Monday, March 8, 2010

Bakeries selling leftovers from the Middle Ages


Generally praised as a culinary stronghold, it is amazing to note that the people of central Italy don’t know how to bake bread. In my opinion, bread from most parts of Tuscany and Umbria is compact, dry, bland and devoid of character, and therefore local housewives tend to camouflage the bread as crostini, bruschetta, panzanella or minestra and other courses that conceal the tastelessness.

In addition or perhaps as a consequence, bakeries in Tuscany and Umbria are hard to find, and when you finally spot a ‘panettiere’, they are either closed (due to the weather, the time of day, the time of week or the time of year) or out of bread. All you can hope to find when the shops reopen in the afternoon is a pound of baked flour so hard that it could be used in self defense as an instant knock out for approaching muggers. The taste is non-existent.

Of course the tasteless Umbrian and Tuscan bread has a perfectly sensible explanation.

In the early Middle Ages, the rulers of Pisa cut off salt supplies lines from the coast in retaliation of a fall out with their rival in Florence. This made salt so costly that common husbandry forced people in central Tuscany to prepare bread without the addition of salt, and the inhabitants of Umbria had a similar experience.

In 1540, the slightly corrupt Pope Paul III imposed an indirect tax on salt, which immediately changed the culinary habits. The Pope forced the citizens of Perugia to purchase salt from the pontificates, and this in reality doubled the price, and caused major headaches as salt was a most effective means for the preservation of food. In response the people of Perugia sought to limit consumption and stopped adding salt to bread, and some of them are still willing to swear that ‘filone’ tastes better that way.
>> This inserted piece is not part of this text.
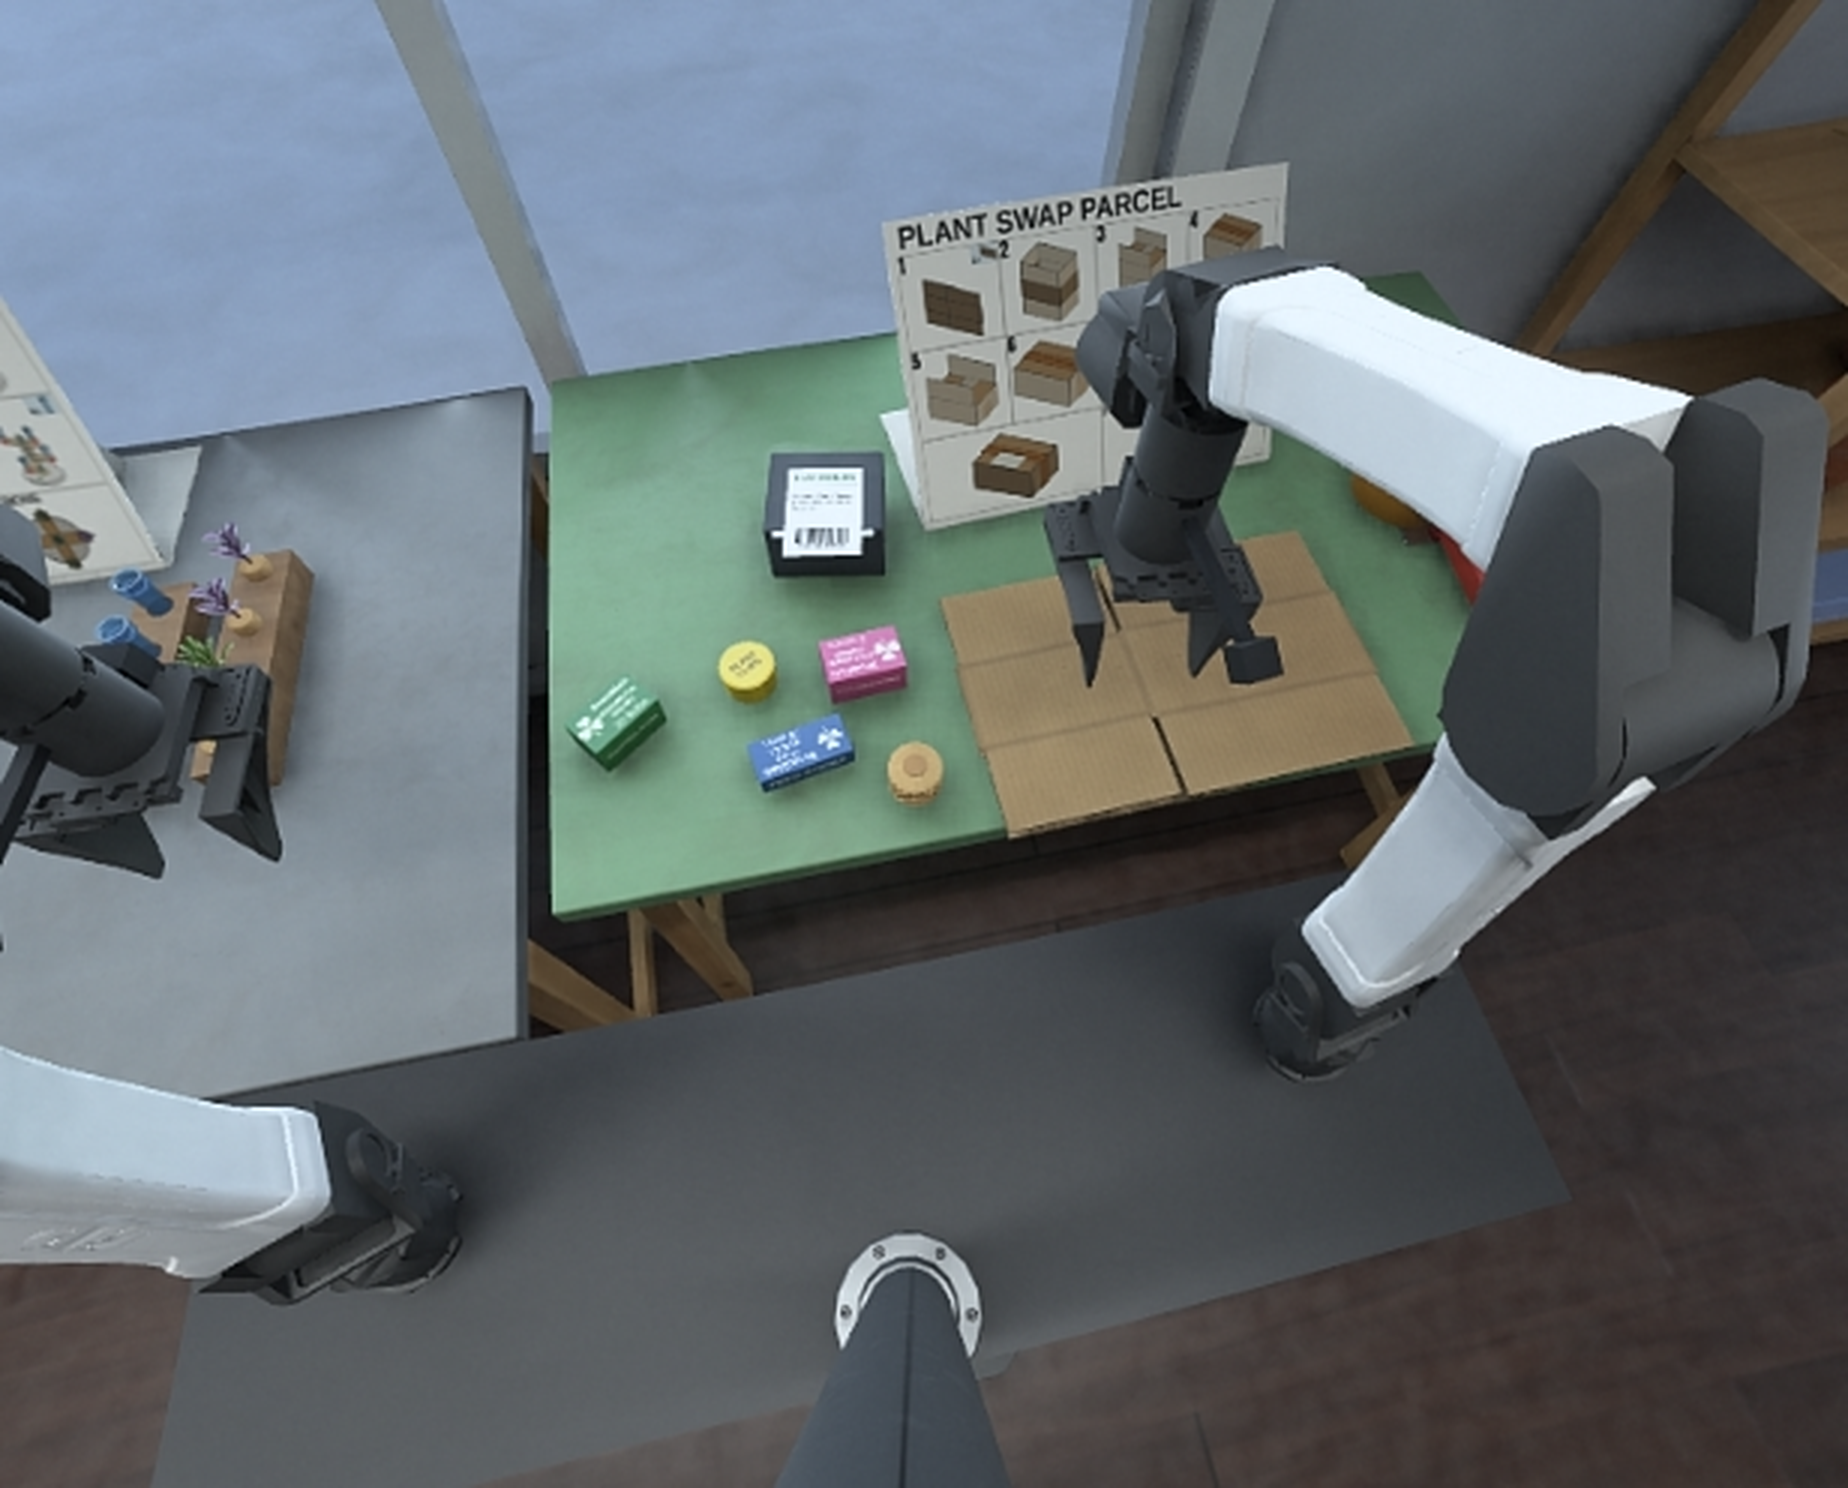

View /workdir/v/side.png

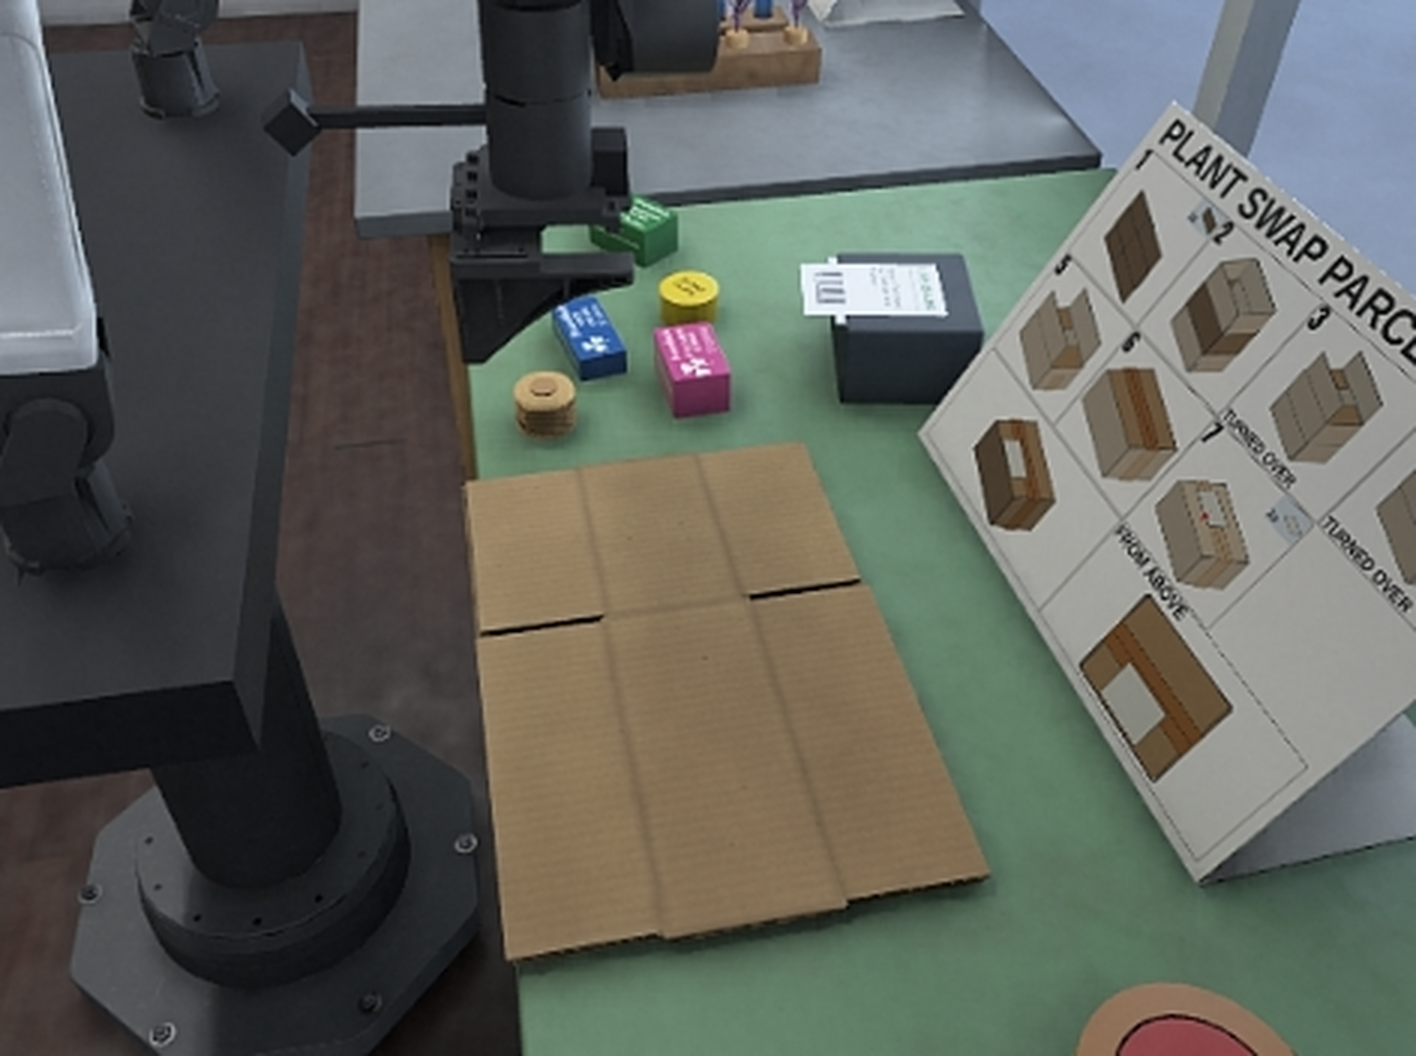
So even though salt tax has long been abolished and the salt supply lines to central Tuscany reestablished, the consequences live on. Instead of preparing bread with salt, people of central Italy prefer to bury their bread in heaps of tomatoes, onions, basil and olive oil. They drown it in a ribollita with cabbage, leeks, onions, potatos and beans. Or dissolve it in olive oil and balsamic vinegar before tossing in tomatoes, cucumbers and celery for a bread salad.

That way, stale Tuscan and Umbrian bread gives us a taste of history and becomes edible for outsiders without a share in the medieval salt wars.